Which camera and lenses did you select, and why?  

Ollie Downey: The Alexa Mini LF and Moviecam lenses chosen by opening block DP Nick Cooke. It was a great choice: beautiful, sympathetic vintage glass in robust modern housings.



What was the most challenging shot to complete?


Ollie Downey: Emma’s death was the trickiest by far, the coverage was relatively simple, and Luke was keen that the sequence didn’t become too cutty, but we needed 7 or 8 plates for the wide. One plate for the rain, one for the stunt, one for the Emma’s approach etc... It was made more difficult by shooting in January and losing the light on a very dark wintery day by 4.30pm. Shooting a show set in Mid-Summer through the British winter was challenging! We owe Gaffer Paul Joy and colourist Gareth Spensley at Company 3 huge thanks.


What was your approach to capturing the different time periods throughout the show?   


Ollie Downey: I think we decided pretty early on that we didn’t need to differentiate the time periods with any camera or lighting gimmicks. Patrick Rolfes Production Design, Emma Rees Costume Design and Juliette Tomes Make up design did the heavy lifting and as with all period pieces I think there’s a danger of lapsing into parody if you push too hard.
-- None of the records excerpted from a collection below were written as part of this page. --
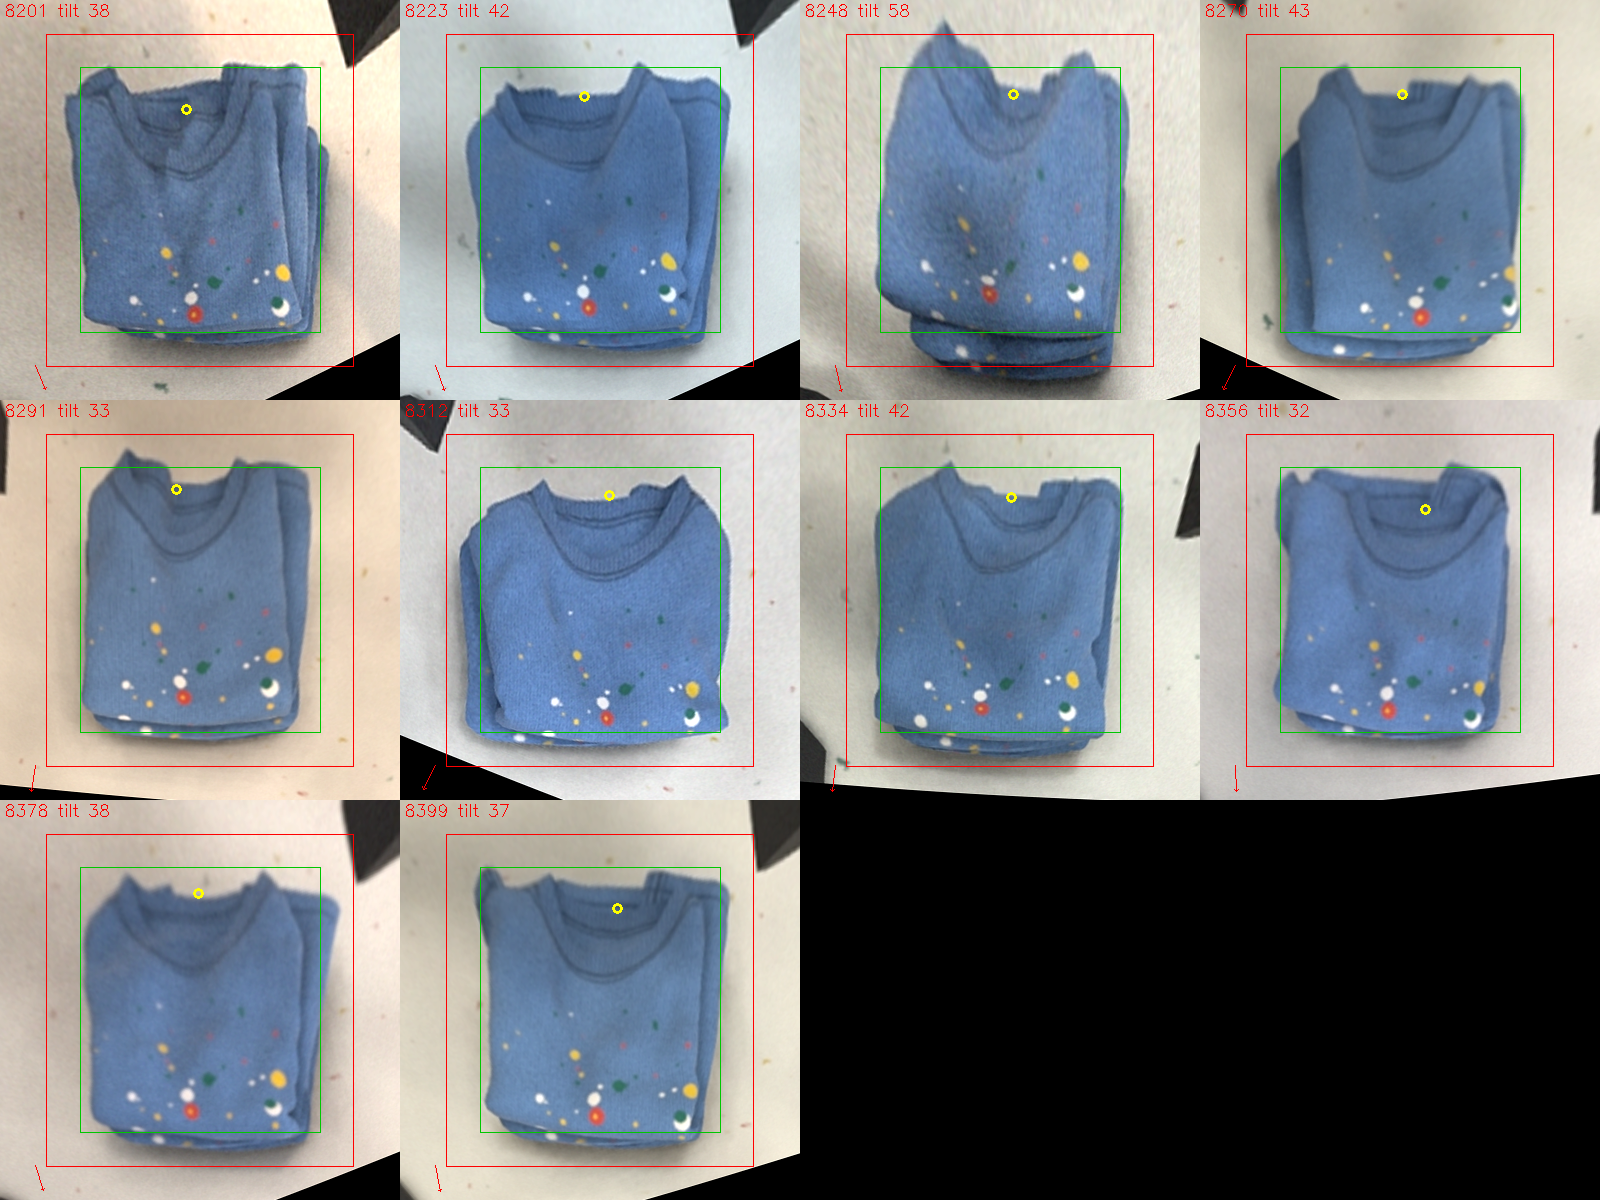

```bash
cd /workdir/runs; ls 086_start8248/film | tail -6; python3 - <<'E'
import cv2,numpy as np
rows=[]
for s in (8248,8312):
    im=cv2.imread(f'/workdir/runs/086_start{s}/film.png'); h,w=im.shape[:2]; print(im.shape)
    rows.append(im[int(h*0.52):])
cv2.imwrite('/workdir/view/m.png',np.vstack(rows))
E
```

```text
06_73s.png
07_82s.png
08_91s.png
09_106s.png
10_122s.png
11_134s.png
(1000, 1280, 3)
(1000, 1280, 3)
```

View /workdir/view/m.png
What was your approach to lighting? Which lights did you use?


Ollie Downey: In terms of lighting approach, I generally subscribe to the idea that the audience should be unaware of the lighting if possible. That said it’s still a love story and we wanted it to be soft and sympathetic, but not over lit. The only time we veered away from this approach was in the Maze in Ep 10. It’s scripted that the lights go out and Dex and Em are bathed in moonlight. Going with (a slightly heightened) blue moonlight gave us such lovely colour contrast that we indulged ourselves!

Overall we used a mix of HMI and LED. Sky Panels and Lite Matts were our go to units.


The Maze set Episode 10. Image courtesy of Ollie Downey and Netflix

How long was the duration of the shoot?     

Ollie Downey: Our 4 Eps were shot over approximately 6 weeks.



What did you enjoy most about working on the show?


Ollie Downey: The cast and crew were a lovely bunch, as are Roanna and Jude from Drama Republic and it’s always an absolute joy to be reunited with Director Luke Snellin, so it was an enjoyable experience all round. I think the most satisfying element though was playing a small part in giving such a beloved book the adaptation it deserved.



One Day is available to stream on Netflix.